As a journalism student and a greenhorn reporter in Alabama and Northern California, I assumed I would spend the majority of my adult life in a newsroom. I thought that I would take all the late-night lessons from the college newspaper office that inexplicably smelled like old cabbage and apply them to late nights on deadlines in a daily newspaper office that smelled of stale coffee and cynicism.
Indeed, that is exactly what I did for several years, working with a couple of mid-sized newspapers in Northern California, as a reporter and later as a freelancer.
But I left that career behind to become a stay-at-home dad when my first son was born. Now, I am moving into my next career, a priest in the Episcopal church, and am learning that my training as a journalist has taught me one of the most valuable lesson for aspiring clergy.
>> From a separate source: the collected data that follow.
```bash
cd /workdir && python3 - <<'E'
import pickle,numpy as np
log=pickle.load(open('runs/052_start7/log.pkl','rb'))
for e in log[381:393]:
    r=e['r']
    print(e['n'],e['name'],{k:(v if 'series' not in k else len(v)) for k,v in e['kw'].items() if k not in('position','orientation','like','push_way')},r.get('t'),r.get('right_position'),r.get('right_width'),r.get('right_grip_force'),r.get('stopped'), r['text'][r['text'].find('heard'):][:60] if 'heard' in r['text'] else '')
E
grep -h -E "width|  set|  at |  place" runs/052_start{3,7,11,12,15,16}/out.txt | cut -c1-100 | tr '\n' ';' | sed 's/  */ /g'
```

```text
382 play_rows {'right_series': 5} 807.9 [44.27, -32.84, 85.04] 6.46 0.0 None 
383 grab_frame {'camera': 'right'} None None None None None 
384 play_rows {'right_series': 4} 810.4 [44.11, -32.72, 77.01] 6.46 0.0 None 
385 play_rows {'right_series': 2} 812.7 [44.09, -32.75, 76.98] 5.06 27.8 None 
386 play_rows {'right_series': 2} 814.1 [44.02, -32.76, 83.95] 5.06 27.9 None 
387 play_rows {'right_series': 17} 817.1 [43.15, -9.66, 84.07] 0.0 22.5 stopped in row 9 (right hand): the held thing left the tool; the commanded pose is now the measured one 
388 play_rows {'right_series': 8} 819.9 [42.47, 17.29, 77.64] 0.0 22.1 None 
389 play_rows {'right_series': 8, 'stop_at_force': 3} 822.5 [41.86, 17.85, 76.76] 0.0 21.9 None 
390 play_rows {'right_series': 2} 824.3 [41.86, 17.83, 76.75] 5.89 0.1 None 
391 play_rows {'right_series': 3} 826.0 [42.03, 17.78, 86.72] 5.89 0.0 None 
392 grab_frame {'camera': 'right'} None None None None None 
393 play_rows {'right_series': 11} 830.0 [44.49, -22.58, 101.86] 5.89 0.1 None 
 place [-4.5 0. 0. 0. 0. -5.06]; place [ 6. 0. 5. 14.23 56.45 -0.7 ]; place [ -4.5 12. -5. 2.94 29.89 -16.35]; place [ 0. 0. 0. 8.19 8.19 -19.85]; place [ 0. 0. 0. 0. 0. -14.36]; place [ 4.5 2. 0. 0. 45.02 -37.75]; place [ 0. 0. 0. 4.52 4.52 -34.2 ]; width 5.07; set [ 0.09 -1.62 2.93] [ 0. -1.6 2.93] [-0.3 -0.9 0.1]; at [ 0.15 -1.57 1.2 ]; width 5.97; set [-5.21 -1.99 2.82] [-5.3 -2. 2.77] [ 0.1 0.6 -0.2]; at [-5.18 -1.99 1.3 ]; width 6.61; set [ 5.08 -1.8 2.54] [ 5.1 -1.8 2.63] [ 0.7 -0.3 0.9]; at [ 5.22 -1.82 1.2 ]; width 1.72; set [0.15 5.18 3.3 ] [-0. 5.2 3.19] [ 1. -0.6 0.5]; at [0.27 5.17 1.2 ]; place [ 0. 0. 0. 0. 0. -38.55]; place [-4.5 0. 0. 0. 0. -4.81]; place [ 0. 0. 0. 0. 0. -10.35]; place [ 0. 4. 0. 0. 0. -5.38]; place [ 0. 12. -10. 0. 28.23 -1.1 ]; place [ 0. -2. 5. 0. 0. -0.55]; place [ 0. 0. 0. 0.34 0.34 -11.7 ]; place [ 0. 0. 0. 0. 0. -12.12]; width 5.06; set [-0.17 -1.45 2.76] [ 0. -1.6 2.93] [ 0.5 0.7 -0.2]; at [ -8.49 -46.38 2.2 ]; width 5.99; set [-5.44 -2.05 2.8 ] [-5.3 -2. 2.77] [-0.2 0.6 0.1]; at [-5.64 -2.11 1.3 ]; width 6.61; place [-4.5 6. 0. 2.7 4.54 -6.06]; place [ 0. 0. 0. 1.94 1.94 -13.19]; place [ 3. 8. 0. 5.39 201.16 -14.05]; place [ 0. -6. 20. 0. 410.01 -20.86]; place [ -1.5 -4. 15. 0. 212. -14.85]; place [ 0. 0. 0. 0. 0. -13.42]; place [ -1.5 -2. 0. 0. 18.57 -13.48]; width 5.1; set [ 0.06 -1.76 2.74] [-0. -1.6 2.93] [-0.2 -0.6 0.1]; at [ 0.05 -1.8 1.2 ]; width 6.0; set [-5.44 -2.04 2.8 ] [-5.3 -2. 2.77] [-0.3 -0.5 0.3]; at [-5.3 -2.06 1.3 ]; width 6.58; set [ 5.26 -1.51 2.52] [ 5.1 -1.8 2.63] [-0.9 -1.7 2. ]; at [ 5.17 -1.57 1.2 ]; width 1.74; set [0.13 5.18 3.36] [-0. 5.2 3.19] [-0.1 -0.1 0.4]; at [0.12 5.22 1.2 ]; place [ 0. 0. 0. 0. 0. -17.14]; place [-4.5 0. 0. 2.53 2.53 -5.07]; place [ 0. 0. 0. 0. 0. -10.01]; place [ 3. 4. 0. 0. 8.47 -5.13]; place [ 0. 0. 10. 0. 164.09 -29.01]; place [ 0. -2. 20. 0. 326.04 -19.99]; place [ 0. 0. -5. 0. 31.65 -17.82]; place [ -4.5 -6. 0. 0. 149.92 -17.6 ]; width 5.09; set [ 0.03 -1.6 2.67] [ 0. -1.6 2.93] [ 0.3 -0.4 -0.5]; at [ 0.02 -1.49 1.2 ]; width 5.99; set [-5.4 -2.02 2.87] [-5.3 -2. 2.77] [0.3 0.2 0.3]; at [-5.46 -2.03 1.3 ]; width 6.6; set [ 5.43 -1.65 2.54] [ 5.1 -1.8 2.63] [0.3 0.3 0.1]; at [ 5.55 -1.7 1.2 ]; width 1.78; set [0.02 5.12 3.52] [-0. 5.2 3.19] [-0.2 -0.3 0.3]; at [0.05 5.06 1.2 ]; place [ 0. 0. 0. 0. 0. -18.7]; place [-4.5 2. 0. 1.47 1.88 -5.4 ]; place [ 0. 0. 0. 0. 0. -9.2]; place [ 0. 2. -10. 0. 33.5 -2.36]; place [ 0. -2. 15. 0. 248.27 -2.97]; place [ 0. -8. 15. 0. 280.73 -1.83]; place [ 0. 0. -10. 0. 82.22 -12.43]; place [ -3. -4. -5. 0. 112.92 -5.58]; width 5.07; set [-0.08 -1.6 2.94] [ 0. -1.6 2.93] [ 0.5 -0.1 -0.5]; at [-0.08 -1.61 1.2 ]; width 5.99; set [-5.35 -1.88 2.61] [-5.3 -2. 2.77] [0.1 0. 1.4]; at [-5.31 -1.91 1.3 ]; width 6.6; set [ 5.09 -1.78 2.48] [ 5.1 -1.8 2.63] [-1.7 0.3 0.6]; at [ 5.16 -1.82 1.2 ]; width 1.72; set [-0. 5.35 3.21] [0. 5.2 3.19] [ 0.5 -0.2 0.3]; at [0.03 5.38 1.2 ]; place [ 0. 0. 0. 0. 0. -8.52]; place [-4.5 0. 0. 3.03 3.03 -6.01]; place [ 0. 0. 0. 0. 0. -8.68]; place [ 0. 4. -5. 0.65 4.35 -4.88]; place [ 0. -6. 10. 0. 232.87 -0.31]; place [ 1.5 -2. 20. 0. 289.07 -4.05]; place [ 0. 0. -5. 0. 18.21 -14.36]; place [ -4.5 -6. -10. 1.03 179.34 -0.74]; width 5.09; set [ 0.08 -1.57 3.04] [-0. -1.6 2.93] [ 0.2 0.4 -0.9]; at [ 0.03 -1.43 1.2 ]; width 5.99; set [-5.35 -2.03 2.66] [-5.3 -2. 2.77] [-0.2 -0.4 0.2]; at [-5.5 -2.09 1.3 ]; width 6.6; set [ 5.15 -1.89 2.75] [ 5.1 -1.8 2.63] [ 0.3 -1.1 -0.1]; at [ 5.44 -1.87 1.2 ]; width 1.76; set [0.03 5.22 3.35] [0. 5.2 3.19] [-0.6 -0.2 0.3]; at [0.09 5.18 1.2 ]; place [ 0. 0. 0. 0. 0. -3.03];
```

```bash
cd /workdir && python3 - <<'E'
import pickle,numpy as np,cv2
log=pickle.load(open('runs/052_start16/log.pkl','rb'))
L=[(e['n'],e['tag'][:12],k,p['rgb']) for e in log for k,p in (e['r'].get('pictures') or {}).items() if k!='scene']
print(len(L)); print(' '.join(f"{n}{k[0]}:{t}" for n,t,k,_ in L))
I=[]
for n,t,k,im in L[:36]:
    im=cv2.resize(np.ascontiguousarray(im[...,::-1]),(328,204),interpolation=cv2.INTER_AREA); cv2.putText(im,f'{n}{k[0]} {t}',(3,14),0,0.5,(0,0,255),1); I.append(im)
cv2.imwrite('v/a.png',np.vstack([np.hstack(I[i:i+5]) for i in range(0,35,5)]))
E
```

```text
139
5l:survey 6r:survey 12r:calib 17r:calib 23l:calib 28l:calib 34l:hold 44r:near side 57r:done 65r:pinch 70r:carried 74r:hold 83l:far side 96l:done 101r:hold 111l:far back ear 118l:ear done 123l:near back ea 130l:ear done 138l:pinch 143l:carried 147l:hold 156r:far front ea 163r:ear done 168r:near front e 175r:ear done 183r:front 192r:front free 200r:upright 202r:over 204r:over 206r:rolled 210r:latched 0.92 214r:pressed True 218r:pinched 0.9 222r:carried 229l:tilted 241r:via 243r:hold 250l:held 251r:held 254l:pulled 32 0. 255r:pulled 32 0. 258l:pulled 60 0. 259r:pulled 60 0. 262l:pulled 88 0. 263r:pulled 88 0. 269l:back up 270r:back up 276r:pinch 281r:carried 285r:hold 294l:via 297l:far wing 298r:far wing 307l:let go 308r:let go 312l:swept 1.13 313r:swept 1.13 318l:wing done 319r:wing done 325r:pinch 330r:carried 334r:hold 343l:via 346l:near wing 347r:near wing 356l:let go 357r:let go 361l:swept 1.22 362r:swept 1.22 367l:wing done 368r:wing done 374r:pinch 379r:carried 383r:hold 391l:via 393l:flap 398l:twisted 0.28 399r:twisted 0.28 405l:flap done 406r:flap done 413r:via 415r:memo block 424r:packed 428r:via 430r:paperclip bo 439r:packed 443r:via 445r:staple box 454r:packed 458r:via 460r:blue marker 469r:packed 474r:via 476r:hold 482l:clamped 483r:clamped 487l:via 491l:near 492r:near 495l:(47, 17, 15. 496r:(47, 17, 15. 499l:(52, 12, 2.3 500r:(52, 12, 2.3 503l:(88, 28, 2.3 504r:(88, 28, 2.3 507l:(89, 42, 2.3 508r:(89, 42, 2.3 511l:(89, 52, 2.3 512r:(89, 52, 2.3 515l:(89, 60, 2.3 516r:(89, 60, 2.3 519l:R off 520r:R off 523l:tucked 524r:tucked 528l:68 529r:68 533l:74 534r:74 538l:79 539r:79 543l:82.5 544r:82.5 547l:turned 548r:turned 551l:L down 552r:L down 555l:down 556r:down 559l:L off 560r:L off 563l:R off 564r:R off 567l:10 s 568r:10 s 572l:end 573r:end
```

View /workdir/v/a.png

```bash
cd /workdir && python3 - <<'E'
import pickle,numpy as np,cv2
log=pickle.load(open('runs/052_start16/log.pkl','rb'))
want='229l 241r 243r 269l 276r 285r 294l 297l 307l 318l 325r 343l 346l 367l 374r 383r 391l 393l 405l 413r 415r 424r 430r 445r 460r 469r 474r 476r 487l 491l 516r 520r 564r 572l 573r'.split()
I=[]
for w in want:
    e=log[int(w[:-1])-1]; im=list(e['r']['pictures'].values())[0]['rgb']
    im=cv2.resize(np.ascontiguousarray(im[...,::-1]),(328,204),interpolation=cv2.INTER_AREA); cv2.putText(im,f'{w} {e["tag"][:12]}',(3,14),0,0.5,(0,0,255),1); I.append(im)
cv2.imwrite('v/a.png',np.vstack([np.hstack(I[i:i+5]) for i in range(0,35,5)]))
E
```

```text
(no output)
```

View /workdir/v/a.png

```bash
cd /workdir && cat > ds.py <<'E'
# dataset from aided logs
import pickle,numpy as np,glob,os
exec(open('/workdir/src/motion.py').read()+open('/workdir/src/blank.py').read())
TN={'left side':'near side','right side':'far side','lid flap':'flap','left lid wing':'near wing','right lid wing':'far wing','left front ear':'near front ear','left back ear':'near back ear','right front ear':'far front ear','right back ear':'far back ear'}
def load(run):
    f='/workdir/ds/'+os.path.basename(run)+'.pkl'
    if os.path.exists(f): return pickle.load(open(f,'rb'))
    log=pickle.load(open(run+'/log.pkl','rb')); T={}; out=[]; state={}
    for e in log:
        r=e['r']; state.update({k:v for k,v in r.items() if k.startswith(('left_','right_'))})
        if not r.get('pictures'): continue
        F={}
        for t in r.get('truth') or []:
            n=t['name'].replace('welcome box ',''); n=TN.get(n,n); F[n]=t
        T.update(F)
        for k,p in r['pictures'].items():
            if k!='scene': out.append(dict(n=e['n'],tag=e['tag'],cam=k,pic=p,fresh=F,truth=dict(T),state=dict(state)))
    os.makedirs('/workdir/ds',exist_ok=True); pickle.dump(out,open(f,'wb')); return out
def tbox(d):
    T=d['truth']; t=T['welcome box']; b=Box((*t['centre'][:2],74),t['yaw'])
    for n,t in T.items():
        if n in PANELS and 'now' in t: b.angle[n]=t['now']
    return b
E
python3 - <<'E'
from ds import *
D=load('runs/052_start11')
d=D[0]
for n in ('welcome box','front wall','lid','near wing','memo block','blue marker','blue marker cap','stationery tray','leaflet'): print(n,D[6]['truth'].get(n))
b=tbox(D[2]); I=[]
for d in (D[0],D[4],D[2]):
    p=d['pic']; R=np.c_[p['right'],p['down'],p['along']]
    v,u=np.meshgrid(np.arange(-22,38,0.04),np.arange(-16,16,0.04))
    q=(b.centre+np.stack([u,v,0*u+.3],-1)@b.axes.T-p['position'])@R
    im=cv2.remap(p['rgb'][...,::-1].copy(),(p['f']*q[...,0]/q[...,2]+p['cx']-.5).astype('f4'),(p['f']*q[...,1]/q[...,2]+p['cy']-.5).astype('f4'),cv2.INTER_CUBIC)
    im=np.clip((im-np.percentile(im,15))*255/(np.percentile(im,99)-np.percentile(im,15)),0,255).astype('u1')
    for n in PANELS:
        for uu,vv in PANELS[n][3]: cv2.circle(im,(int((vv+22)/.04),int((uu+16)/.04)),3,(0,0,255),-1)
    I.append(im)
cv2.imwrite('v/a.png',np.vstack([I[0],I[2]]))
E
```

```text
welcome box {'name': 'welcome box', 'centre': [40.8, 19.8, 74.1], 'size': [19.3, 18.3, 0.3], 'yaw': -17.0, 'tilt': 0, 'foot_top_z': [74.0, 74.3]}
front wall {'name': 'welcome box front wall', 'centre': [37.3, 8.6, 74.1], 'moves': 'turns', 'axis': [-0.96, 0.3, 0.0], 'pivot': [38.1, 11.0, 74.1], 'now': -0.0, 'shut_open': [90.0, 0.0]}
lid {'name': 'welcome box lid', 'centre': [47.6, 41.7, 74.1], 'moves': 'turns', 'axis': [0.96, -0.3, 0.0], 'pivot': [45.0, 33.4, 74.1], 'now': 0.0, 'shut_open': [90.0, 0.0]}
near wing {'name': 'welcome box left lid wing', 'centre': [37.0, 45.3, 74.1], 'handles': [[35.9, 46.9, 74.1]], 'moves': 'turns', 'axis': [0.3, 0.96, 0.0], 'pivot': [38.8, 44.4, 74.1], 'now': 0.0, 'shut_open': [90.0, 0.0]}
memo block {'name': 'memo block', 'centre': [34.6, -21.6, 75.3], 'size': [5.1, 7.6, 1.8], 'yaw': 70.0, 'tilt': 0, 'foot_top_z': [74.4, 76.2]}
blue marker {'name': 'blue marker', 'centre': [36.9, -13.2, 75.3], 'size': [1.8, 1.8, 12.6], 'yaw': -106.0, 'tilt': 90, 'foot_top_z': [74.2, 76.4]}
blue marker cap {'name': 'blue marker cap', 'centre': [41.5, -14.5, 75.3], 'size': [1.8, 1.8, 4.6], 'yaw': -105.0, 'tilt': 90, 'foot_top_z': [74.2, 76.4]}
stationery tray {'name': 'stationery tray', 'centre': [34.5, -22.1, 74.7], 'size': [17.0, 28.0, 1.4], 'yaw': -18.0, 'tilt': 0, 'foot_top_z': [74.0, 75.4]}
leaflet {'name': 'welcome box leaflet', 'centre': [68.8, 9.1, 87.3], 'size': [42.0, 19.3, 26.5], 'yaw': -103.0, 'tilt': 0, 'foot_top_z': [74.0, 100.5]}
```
In journalism, I learned to ask good questions, to not be afraid of questions and, most importantly, to not believe the easy answers. In retrospect, journalism might have been the best possible preparation for the priesthood.
Because at the heart of both journalism and the life of faith lie good questions without simple answers.
As a professional journalist, I learned to treat easy answers with a healthy sense of skepticism, and it has served me well as person of faith and as a minister. Questions are what people come to a minister with, and they are not questions that a verse of Scripture or a few minutes of prayer will answer.
In fact, I don’t think most people want their questions answered. They want them asked.
In many ways, though I asked my share of questions as a journalist, I also listened to just as many questions from people in their own times of darkness; whether it was the questions that followed a traumatic loss or a life-changing event, a major part of my time as a journalist was spent as a witness to confusion, doubt, questions and darkness.As a priest in formation, my call is much the same. Except, instead of simply being a witness, I get to be a fellow sojourner into the valley that shadows death. I get to walk with people through darkness, sometimes as a light, sometimes simply as a presence, but rarely, if ever, as one who has the answers.
Instead, I walk as one who shares the burden of questions without answers.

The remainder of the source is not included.